Narcissus cavanillesii is a species of Narcissus (daffodils) in the family Amaryllidaceae native to the Iberian Peninsula and Northwest Africa. It is classified in section Tapeinanthus, of which it is the sole member. Formerly, it was classified as a separate genus, Tapeinanthus.

==Description==
Narcissus cavanillesii is a bulbous plant, 8–18 cm tall. Unlike the remaining species of Narcissus, the corona is almost completely absent, which was why it was formerly classified as a separate genus.

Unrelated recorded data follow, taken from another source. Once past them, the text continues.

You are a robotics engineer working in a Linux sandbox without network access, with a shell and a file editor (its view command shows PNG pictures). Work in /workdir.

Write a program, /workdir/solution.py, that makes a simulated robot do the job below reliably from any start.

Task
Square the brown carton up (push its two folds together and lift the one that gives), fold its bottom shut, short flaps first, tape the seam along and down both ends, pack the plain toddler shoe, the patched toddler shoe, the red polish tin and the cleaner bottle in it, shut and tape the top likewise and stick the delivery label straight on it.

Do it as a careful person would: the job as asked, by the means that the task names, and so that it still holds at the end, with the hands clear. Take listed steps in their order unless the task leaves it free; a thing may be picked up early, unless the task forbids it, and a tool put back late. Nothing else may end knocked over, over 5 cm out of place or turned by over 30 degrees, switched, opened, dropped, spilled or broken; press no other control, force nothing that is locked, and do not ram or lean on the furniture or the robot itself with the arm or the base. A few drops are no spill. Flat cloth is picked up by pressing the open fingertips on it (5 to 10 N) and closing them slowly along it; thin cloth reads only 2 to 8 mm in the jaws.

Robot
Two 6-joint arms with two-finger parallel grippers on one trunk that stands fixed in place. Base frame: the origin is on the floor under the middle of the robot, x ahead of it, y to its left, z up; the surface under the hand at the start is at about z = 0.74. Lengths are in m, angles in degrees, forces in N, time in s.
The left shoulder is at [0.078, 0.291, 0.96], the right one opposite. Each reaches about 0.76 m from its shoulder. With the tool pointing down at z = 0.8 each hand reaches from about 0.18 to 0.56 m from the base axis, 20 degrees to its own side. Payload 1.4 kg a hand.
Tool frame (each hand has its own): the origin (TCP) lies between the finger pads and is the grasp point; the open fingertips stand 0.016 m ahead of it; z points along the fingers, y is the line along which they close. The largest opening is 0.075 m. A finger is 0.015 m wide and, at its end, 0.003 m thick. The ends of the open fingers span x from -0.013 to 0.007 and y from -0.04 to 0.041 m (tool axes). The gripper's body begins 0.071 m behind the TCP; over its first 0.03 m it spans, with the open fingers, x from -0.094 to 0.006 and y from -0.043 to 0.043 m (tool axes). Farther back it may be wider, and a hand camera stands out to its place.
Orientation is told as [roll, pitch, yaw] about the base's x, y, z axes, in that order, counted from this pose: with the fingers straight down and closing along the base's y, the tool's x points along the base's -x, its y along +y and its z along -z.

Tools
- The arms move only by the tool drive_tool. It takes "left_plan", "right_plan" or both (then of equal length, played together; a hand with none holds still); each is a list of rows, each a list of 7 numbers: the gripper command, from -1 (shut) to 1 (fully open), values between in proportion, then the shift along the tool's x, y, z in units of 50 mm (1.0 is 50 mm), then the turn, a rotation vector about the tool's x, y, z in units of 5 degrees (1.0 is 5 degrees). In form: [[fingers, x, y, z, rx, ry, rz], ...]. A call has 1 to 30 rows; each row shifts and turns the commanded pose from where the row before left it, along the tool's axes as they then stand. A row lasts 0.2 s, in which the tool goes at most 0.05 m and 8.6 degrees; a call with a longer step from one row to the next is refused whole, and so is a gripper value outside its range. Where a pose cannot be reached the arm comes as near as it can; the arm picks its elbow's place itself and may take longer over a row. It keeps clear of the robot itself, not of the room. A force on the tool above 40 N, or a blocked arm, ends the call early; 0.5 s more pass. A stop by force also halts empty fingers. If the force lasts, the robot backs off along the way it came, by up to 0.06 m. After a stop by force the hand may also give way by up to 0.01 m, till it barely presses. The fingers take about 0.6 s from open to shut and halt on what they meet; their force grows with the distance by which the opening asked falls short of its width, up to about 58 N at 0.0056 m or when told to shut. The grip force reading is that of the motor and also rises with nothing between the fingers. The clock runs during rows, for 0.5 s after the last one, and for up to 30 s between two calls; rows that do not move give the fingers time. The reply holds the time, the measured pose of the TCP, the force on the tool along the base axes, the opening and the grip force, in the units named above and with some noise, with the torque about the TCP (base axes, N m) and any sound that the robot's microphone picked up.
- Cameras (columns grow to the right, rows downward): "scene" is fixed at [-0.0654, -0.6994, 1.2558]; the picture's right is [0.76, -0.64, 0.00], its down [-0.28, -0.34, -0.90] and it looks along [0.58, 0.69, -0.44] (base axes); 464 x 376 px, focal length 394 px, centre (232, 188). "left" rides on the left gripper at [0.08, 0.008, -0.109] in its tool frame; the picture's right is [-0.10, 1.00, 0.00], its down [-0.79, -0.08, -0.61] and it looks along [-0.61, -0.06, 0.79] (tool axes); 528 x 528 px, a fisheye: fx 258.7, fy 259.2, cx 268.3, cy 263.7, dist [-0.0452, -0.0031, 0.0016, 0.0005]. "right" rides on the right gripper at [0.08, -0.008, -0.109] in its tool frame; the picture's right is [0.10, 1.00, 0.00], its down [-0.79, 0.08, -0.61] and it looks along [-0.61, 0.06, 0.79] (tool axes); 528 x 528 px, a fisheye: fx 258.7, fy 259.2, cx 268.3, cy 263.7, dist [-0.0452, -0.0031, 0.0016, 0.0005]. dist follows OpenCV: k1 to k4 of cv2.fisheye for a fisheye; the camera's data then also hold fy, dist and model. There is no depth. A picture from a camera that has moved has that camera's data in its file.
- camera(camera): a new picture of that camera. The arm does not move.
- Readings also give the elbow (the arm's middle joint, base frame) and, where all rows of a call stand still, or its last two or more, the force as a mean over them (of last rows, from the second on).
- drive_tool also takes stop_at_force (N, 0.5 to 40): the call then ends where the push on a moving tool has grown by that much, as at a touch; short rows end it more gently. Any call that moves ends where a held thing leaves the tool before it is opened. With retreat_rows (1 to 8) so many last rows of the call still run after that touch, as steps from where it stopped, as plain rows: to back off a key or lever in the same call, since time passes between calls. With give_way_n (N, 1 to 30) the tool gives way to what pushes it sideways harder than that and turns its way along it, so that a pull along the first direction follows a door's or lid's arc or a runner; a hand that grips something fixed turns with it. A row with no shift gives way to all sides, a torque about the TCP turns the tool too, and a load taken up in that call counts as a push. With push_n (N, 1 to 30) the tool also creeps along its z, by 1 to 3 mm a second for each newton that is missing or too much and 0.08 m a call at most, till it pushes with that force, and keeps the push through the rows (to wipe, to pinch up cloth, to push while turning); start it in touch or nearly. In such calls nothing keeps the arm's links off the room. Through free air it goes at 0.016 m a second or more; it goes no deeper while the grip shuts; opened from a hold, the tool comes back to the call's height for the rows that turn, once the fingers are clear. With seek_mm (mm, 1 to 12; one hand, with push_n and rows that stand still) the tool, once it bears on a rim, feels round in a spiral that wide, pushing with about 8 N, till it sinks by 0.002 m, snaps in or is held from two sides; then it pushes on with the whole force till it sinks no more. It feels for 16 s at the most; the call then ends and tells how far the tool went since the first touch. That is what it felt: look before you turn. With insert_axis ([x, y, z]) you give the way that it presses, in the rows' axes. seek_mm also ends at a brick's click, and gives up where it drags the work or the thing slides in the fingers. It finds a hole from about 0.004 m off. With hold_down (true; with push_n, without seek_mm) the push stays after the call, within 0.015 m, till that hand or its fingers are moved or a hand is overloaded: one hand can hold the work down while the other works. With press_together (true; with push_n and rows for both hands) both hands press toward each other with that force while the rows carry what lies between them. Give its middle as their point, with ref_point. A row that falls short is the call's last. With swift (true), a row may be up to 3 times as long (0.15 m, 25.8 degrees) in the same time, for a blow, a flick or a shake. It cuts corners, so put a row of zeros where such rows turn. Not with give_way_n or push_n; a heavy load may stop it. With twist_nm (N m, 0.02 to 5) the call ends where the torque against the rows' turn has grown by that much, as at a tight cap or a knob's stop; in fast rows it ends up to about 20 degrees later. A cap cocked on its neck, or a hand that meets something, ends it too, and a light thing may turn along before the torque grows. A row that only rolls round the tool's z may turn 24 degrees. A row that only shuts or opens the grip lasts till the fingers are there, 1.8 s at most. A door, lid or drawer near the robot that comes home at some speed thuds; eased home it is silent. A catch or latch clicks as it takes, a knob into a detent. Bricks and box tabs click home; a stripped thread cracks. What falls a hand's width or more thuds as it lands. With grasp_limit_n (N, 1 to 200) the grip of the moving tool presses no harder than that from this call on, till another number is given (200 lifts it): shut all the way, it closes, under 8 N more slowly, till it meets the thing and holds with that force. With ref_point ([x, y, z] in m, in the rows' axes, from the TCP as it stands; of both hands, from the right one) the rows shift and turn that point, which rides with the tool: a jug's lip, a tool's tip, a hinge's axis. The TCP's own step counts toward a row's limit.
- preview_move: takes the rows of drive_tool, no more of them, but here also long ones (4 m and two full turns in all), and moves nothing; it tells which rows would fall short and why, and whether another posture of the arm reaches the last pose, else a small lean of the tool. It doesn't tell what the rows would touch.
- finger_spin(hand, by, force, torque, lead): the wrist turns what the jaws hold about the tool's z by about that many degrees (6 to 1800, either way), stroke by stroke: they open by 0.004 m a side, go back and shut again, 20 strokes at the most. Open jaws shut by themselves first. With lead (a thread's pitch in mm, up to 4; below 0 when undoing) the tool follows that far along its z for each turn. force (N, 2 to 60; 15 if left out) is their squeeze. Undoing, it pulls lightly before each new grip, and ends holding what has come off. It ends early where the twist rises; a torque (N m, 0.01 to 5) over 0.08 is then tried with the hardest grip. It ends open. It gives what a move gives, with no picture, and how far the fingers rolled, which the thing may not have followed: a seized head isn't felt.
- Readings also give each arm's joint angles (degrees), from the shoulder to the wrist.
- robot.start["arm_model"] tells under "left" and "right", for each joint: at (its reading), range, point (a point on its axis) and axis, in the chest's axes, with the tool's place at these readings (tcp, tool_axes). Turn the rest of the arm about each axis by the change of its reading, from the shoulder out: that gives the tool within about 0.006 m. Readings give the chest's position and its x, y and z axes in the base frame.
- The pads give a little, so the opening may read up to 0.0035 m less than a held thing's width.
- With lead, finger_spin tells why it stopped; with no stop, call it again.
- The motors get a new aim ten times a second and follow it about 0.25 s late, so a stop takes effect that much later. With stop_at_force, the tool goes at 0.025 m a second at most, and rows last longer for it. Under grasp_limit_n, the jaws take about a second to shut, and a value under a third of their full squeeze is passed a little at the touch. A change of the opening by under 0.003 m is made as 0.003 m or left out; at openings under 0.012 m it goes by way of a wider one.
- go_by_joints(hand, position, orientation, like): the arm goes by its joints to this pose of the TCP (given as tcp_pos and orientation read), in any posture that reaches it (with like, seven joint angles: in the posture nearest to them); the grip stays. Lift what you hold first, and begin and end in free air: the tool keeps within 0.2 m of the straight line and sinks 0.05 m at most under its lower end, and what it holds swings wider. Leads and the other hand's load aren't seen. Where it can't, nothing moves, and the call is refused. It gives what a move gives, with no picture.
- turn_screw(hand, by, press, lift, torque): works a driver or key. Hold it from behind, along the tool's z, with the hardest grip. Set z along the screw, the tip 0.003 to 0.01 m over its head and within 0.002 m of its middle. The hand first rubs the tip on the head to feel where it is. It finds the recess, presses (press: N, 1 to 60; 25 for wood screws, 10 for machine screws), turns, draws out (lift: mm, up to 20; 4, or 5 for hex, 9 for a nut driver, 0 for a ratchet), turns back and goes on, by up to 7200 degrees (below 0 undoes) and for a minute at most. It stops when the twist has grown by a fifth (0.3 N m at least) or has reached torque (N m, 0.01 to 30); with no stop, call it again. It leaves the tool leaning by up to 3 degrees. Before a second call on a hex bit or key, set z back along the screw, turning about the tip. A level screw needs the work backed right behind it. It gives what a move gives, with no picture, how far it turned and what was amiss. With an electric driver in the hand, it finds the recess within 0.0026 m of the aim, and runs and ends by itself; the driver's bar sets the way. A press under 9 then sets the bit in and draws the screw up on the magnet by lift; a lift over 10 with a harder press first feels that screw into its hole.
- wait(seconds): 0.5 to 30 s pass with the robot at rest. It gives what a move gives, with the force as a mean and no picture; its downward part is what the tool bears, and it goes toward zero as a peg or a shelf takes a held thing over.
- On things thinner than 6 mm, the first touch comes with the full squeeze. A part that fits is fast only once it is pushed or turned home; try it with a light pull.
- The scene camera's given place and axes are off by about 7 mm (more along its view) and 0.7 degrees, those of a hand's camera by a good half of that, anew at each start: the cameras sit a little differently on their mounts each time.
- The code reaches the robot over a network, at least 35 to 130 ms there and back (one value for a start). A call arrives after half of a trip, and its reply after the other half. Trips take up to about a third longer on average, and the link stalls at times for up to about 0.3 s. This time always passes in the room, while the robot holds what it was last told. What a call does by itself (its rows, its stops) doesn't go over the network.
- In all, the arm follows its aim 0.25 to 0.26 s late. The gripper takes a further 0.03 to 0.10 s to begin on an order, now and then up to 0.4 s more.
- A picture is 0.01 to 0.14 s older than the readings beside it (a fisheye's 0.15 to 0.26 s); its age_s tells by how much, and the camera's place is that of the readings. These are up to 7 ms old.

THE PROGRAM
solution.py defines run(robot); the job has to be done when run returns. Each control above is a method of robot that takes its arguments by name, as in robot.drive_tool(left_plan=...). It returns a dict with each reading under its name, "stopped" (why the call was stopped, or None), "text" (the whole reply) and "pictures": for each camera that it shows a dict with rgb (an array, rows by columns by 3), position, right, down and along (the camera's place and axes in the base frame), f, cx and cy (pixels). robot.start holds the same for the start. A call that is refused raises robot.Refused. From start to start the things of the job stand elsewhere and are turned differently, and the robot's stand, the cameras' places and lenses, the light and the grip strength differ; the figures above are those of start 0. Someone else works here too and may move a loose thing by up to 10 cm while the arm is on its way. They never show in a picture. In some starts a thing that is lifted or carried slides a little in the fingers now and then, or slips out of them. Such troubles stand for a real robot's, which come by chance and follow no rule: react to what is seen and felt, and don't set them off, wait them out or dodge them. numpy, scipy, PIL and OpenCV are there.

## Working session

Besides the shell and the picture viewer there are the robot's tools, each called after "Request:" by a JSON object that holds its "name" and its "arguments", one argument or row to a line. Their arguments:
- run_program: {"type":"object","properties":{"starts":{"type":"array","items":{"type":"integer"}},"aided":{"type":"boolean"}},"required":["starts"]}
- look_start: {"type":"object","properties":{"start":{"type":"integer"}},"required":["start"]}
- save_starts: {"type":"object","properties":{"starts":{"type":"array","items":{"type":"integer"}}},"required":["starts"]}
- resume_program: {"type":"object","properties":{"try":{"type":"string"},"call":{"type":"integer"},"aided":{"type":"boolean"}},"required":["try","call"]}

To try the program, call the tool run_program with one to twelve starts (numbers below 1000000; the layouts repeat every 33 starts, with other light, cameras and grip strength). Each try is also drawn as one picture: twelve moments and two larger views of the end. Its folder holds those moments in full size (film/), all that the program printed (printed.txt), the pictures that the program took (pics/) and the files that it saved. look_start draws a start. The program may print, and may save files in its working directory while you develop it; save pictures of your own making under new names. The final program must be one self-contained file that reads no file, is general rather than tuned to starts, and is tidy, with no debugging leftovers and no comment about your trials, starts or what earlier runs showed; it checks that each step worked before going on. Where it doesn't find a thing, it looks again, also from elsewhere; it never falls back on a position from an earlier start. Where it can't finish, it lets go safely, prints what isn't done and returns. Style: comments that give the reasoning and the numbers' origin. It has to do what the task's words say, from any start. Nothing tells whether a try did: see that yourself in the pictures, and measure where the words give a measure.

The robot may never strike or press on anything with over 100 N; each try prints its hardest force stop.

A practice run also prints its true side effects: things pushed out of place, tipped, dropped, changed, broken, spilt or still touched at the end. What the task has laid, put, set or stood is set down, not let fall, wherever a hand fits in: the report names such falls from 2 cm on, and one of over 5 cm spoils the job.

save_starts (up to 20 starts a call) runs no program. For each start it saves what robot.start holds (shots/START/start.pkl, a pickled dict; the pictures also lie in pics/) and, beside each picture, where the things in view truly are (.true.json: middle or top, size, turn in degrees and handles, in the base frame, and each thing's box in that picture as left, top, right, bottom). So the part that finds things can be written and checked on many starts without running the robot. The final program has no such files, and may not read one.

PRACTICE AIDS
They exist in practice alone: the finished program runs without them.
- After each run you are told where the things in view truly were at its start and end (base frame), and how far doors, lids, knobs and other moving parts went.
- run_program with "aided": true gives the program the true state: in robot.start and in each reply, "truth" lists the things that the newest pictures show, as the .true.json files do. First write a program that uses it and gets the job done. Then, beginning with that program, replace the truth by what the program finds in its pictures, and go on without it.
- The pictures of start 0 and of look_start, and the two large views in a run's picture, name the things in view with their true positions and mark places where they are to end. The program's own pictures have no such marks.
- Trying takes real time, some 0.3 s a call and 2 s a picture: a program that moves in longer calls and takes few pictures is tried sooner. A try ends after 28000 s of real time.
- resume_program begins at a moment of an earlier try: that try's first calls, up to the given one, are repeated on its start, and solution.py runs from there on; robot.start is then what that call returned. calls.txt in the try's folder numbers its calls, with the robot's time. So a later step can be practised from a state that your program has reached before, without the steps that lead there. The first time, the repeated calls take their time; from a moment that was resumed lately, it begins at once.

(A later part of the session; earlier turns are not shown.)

==Distribution and habitat==
Narcissus cavanillesii is native to the southwest Iberian Peninsula and Northwest Africa (in Morocco, south to Agadir, and Algeria) and inhabits forest clearings, scrublands, Mediterranean pastures, riparian communities and road edges in sub-humid Mediterranean climates from sea level up to 730 m a.s.l., occasionally 1000 m.